Given these characteristics, the results obtained through our in silico approach, we consider that the aforementioned drugs are outlined as possible inhibitors of the RBD _S1-ACE2 interaction. These drugs are well tolerated, commonly used and affordable, hence, most of the drugs on this list can be tested in vitro, and even in vivo and, consequently, in clinical trials for the development of adjuvant therapies to treat COVID-19.
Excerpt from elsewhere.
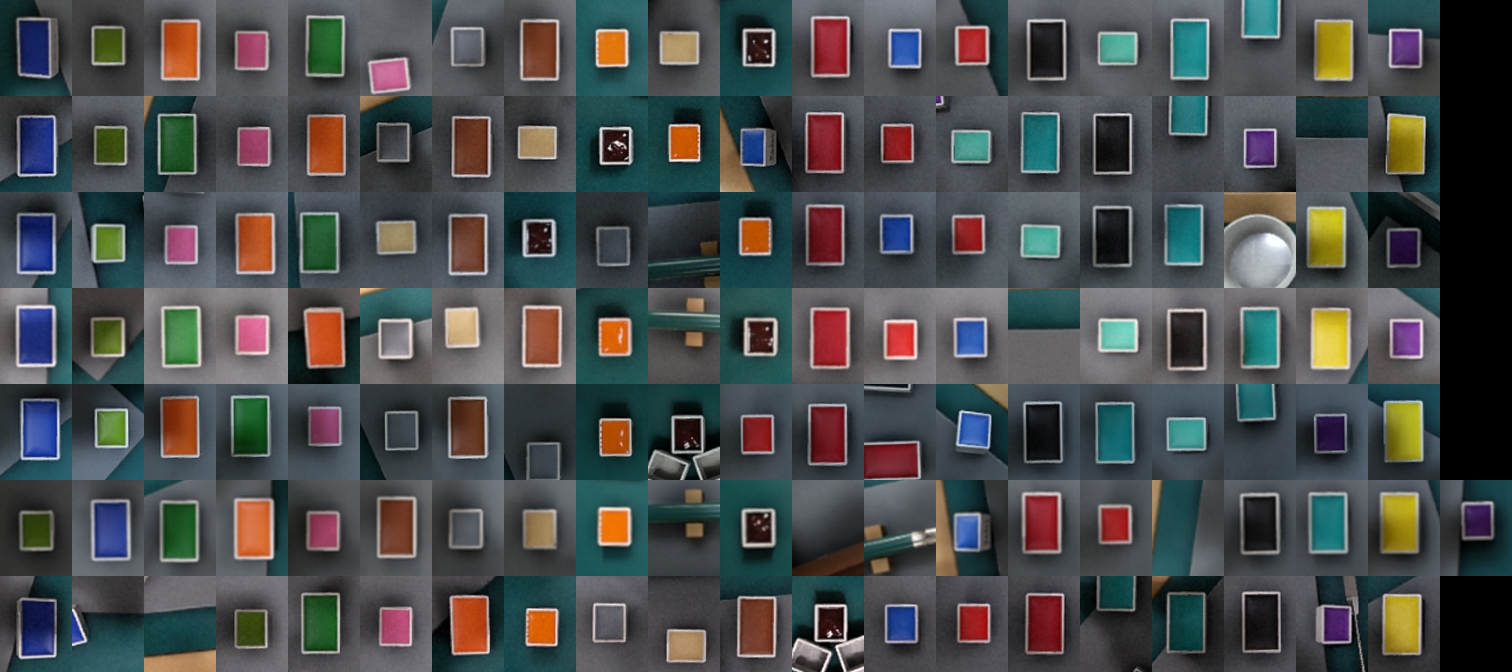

In the absence of approved therapies for treatment or prevention, drug repurposing has provided fast and valuable insight into the treatment of COVID-19. Targeting ACE2 receptor as a COVID-19 therapy it is a conceivable approach since it is essential for the viral internalization. However, this approach requires an integrative evaluation of the pros and cons by a clinical context since ACE2 is a multifunctional protein. Jia and collaborators ²³ present an extensive review for this underexplored approach to treat COVID-19, pointing that it is imperative to determine, by clinicians, the stage of the disease and comorbidities that could prove consequential for an ACE2-targeting regimen. Several drugs are currently investigated by clinical trials or are already in use to treat COVID-19 patients, like lopinavir or ipratropium. In this in silico study using structure-bases virtual screening, we identified potential inhibitors of SARS-CoV-2–ACE2 by their interaction with ACE2 receptor. We identify the uridine trisodium salt, methotrexate sodium, raltritedex, folotyn, CDP-choline(1-), cefuroxime, fexofenadine, fludarabine phosphate, cefixime, aloin, domperidone, tamsulosin, cromoglycic acid, macitentan, tafluprost -taflutan, thiopental(1-), metoprolol, irinotecan, pitavastatin(1-), amlodipine, verapamil, tolterodine, lopinavir, glimepiride, arformoterol, formoterol, ipratropium, pargeverine, pyrilamine, biperiden, orlistat, glyburide, ribociclib, ibesartan, cholecalciferol, gravignost, disopyramide phosphate and primaquine. Based on desired characteristics like pharmacokinetics, route of administration or by their background as pharmacological therapy, we propose a shortlist of drugs suitable for testing their potential RBD _S1 –ACE2 inhibitory activity: fexofenadine, cefixime, pitavastatine, lopinavir, arformoterol, formoterol, ipratropium, pargeverine and cholecalciferol. Our identification of potential inhibitors of the SARS-CoV-2–ACE2 interaction among commonly use drugs highlights their potential use for treating COVID-19. Further in vitro, in vivo or clinical trial are needed to validate their potential use as inhibitors of SARS-CoV-2–ACE2 interaction.